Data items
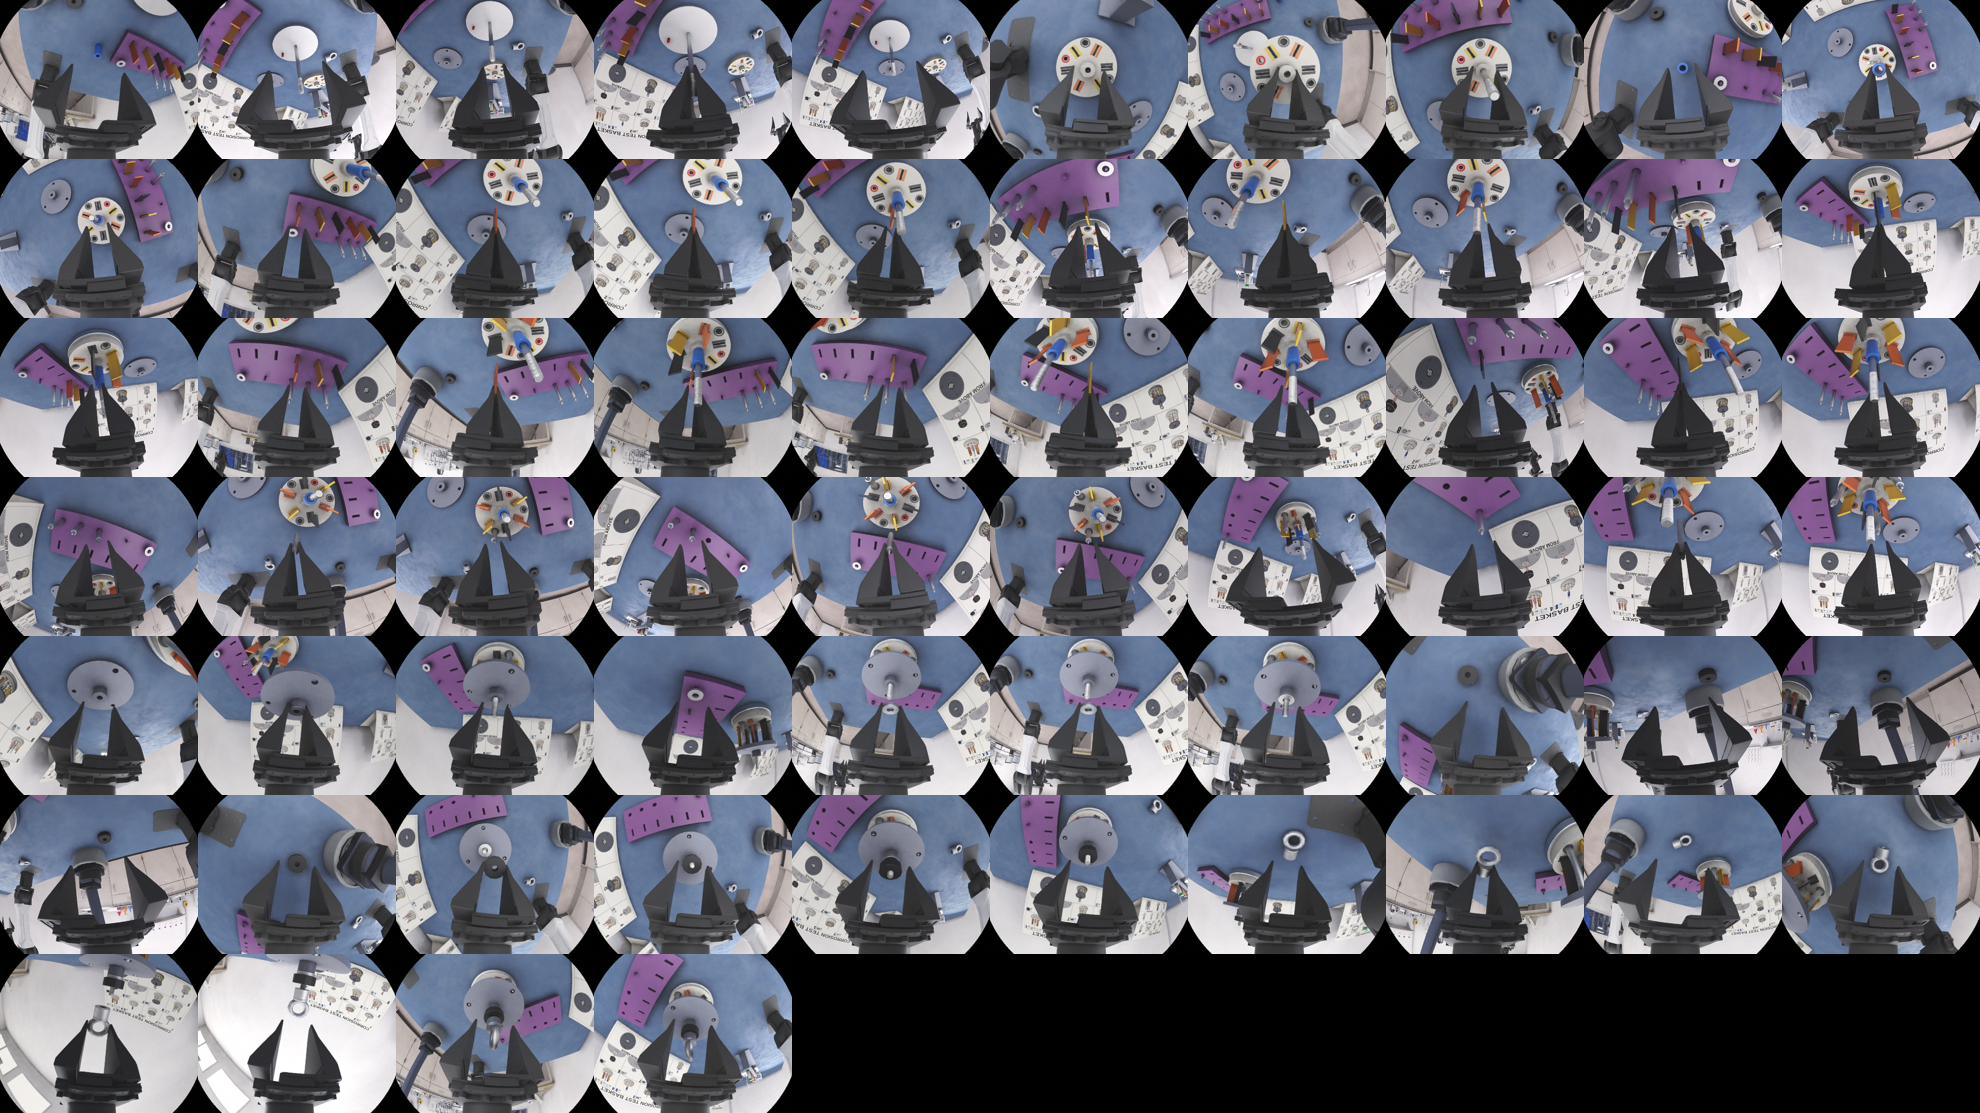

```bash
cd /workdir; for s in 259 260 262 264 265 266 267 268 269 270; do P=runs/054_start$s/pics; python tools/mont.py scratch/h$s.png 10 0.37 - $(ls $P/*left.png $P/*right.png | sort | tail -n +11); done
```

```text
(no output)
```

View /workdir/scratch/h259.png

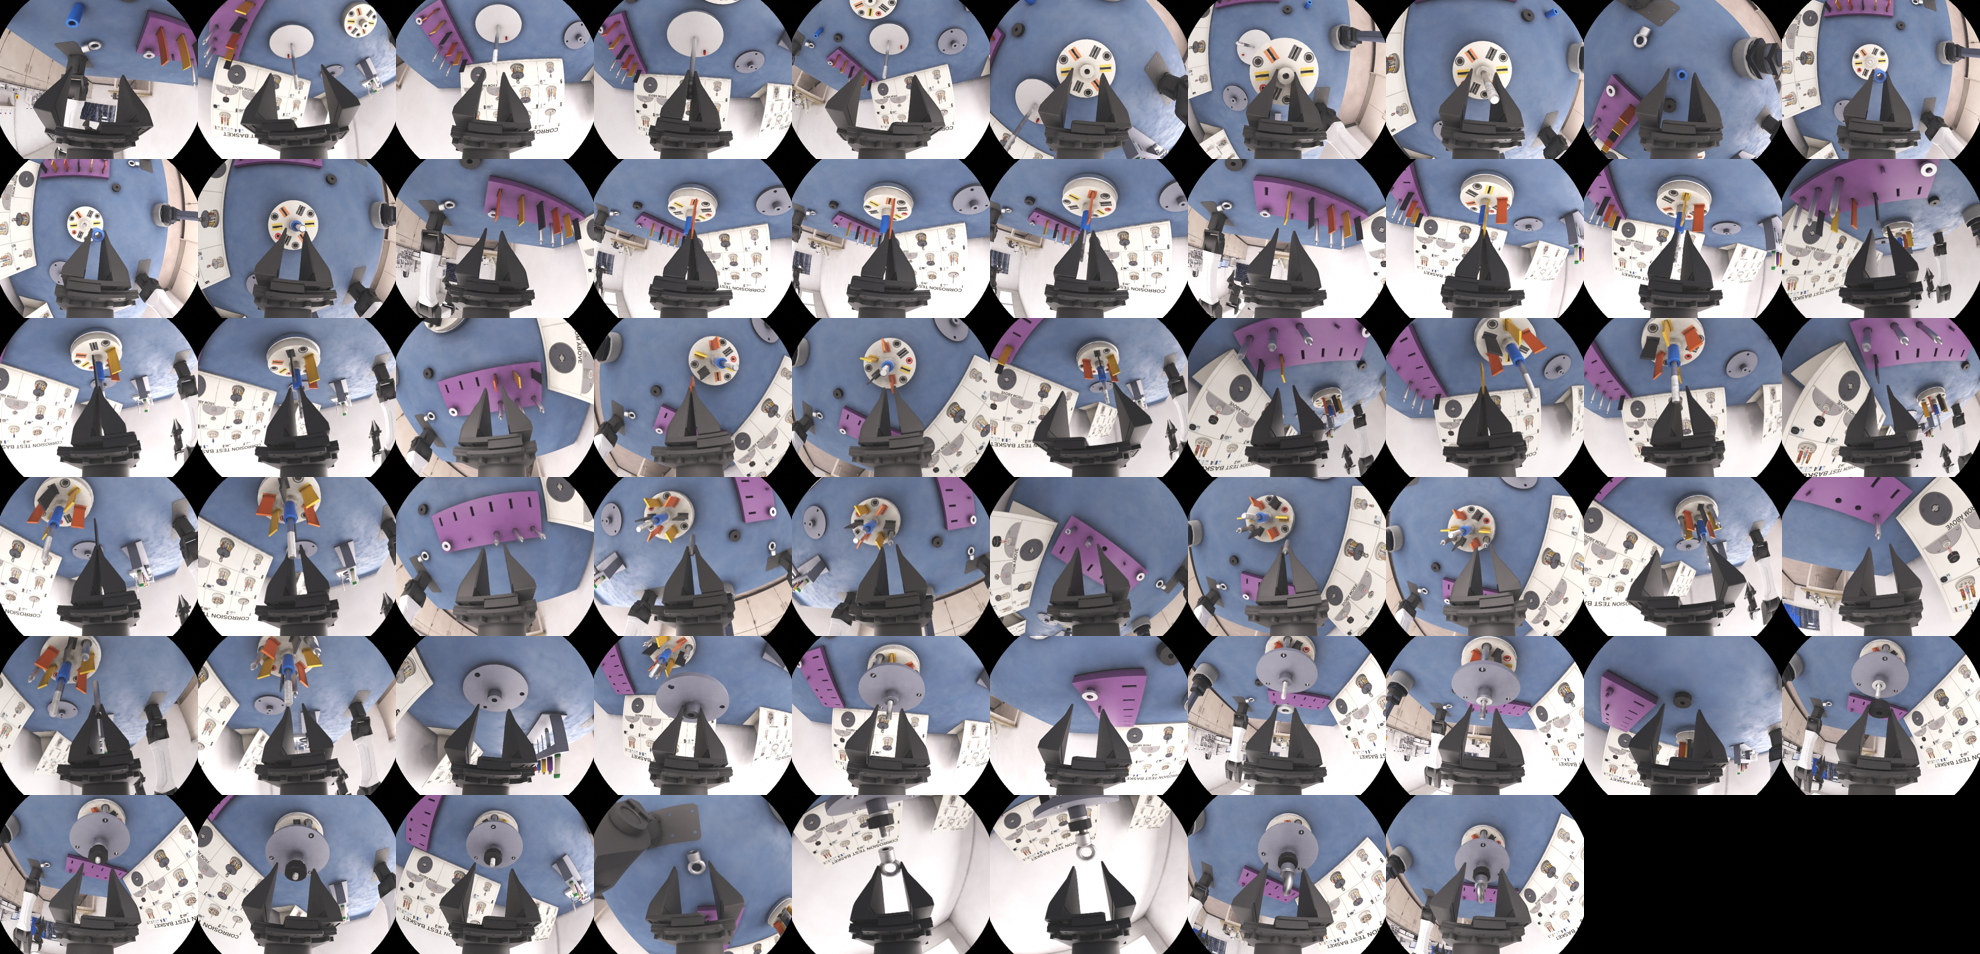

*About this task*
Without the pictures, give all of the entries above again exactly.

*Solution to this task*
```bash
cd /workdir; for s in 259 260 262 264 265 266 267 268 269 270; do P=runs/054_start$s/pics; python tools/mont.py scratch/h$s.png 10 0.37 - $(ls $P/*left.png $P/*right.png | sort | tail -n +11); done
```

```text
(no output)
```

View /workdir/scratch/h259.png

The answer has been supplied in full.